5 Replies to "Scam alert! Attorney General's Office says, don't get 'spoofed'"

  • Connie March 7, 2013 (5:50 pm)

    Beware, last night my sister received a phone call saying that it was the firefighters trying to raise money for squatters that had been burned out of houses that they had been squatting in. She declined but I would be surprised if the firefighters were actually doing a fundraising drive for this purpose.

  • Belvidere March 7, 2013 (7:01 pm)

    I have been called 3 times in the last 2 days by a 235 area code number where the heavily accented person said he was from random tech support company and they had received an error from my computer that it would no longer accept Microsoft software updates and he was going to fix it. At which point he attempted to get me to go to my computer, I presume to download something or log into a site. I don’t know for sure because I hung up on him before that happened. Not to mention I don’t use MS software.

    • WSB March 7, 2013 (7:10 pm)

      Belvidere – that’s a well-known scam. Glad you didn’t fall for it.

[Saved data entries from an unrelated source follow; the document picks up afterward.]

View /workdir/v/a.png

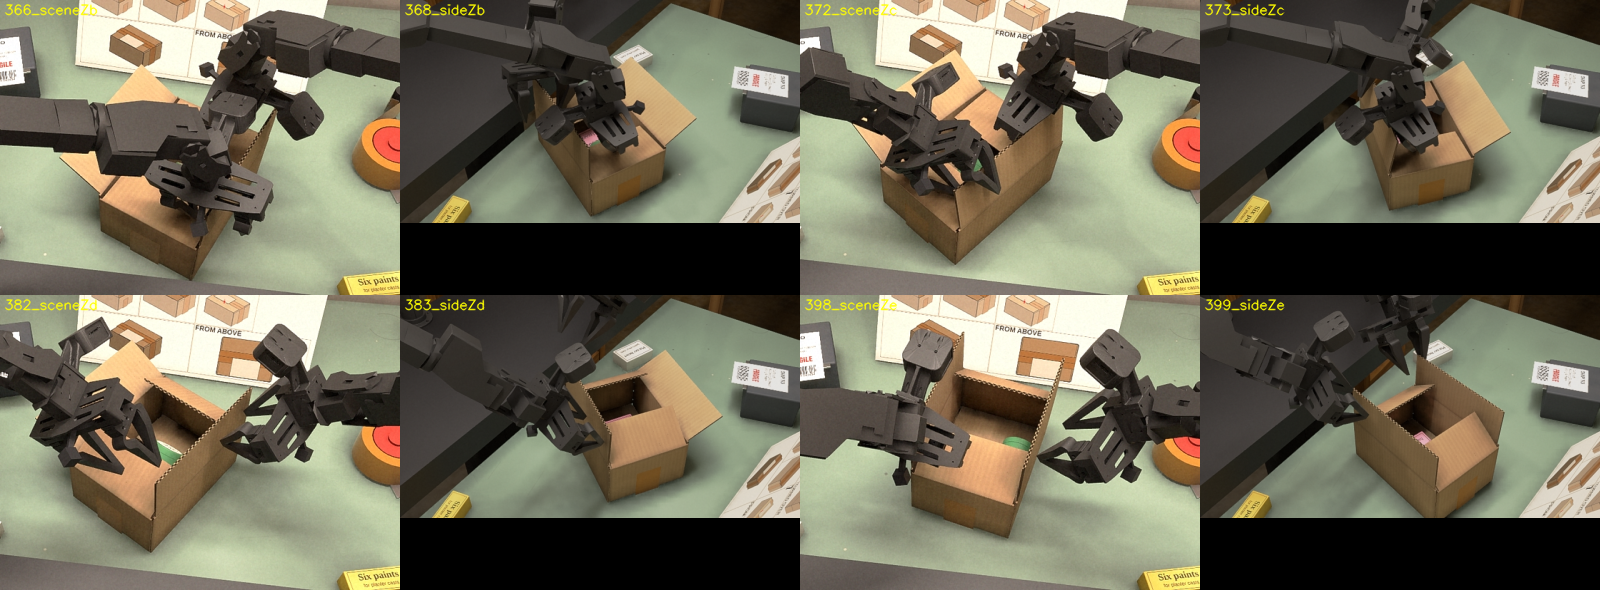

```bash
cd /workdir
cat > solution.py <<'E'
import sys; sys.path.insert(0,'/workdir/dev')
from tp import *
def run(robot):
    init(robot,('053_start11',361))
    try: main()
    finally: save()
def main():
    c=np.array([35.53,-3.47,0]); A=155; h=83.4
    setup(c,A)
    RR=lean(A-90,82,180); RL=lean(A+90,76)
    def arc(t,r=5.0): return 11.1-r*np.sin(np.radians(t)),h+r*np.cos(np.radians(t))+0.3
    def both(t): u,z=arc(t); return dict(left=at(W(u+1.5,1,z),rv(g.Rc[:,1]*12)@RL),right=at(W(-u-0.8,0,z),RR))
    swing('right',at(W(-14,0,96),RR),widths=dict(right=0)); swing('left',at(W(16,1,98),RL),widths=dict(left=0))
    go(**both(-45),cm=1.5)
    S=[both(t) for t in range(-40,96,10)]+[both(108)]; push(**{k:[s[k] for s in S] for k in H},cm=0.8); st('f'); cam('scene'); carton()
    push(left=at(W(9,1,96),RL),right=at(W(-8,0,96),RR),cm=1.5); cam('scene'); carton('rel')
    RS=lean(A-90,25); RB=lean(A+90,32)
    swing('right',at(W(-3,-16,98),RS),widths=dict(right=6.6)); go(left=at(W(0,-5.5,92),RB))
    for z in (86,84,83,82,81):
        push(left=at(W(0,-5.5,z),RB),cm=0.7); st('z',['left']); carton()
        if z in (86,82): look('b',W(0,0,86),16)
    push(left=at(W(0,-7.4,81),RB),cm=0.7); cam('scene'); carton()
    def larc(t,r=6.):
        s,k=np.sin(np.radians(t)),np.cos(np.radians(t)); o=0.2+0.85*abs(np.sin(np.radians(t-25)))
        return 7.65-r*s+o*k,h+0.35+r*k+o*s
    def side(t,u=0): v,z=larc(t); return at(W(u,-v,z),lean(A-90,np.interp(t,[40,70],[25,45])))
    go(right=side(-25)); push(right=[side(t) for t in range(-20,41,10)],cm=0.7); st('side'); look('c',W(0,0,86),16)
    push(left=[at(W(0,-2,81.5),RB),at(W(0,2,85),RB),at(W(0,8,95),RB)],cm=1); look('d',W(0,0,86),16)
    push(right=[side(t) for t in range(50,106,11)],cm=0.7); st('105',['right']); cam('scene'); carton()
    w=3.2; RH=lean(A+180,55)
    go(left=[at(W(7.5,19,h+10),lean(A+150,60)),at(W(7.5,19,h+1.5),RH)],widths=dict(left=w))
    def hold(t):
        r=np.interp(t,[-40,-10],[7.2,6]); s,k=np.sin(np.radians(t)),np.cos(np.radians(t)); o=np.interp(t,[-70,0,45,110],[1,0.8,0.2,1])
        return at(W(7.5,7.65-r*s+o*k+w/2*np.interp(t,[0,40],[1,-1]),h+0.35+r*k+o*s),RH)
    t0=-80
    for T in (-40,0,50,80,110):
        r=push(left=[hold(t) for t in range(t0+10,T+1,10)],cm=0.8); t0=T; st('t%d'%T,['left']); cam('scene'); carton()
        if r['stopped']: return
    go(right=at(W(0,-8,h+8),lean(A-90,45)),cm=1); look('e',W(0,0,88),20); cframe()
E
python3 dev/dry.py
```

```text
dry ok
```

  • Jim P. March 7, 2013 (8:11 pm)

    This scam is decades old. It is called “pump and dump”.

    The scammer buys or gets a cheap option on a few million shares of some some lame stock that isn’t worth even a penny a share (quite frequently these scams can originate with the company itself which is usually some guy with a cheap rented office and no real product, sales, profits or potential) and then attempts to get people to buy the stuff with bombardments of “hot stock tips”. if they bite, the price of the stock is pumped up, the scammer unloads his pile of shares which usually pushes the price into the “dump” side and those who bought the “hot” stock get left standing when the music stops.

    This predates the Internet but as someone once said “There’s a new sucker born every minute.”

    There’s been two really heavy loads of them dumped in the past two weeks for two worthless stocks that I am aware of and I used to track this stuff for a living (I’m retired but keep my hand in.)

    Investors are getting smarter as these rarely work now. The one being currently pushed hard is actually down 15% since the start of the run.

    Anyone who thinks he is getting hot stock tips from a .gov address deserves what happens next anyway. :0

    You can forward the stock scam spam to enforcement@sec.gov as this stuff is almost always a major violation of securities trading law.

    The “tech support” scam is nasty. They either get your credit card info or access to your PC *and* your credit card info and you get it coming and going without even having dinner bought for you first.

  • trickycoolj March 7, 2013 (10:22 pm)

    One of those “tech support” scammers called Ars Technica (a respected tech website/magazine) much hilarity ensued!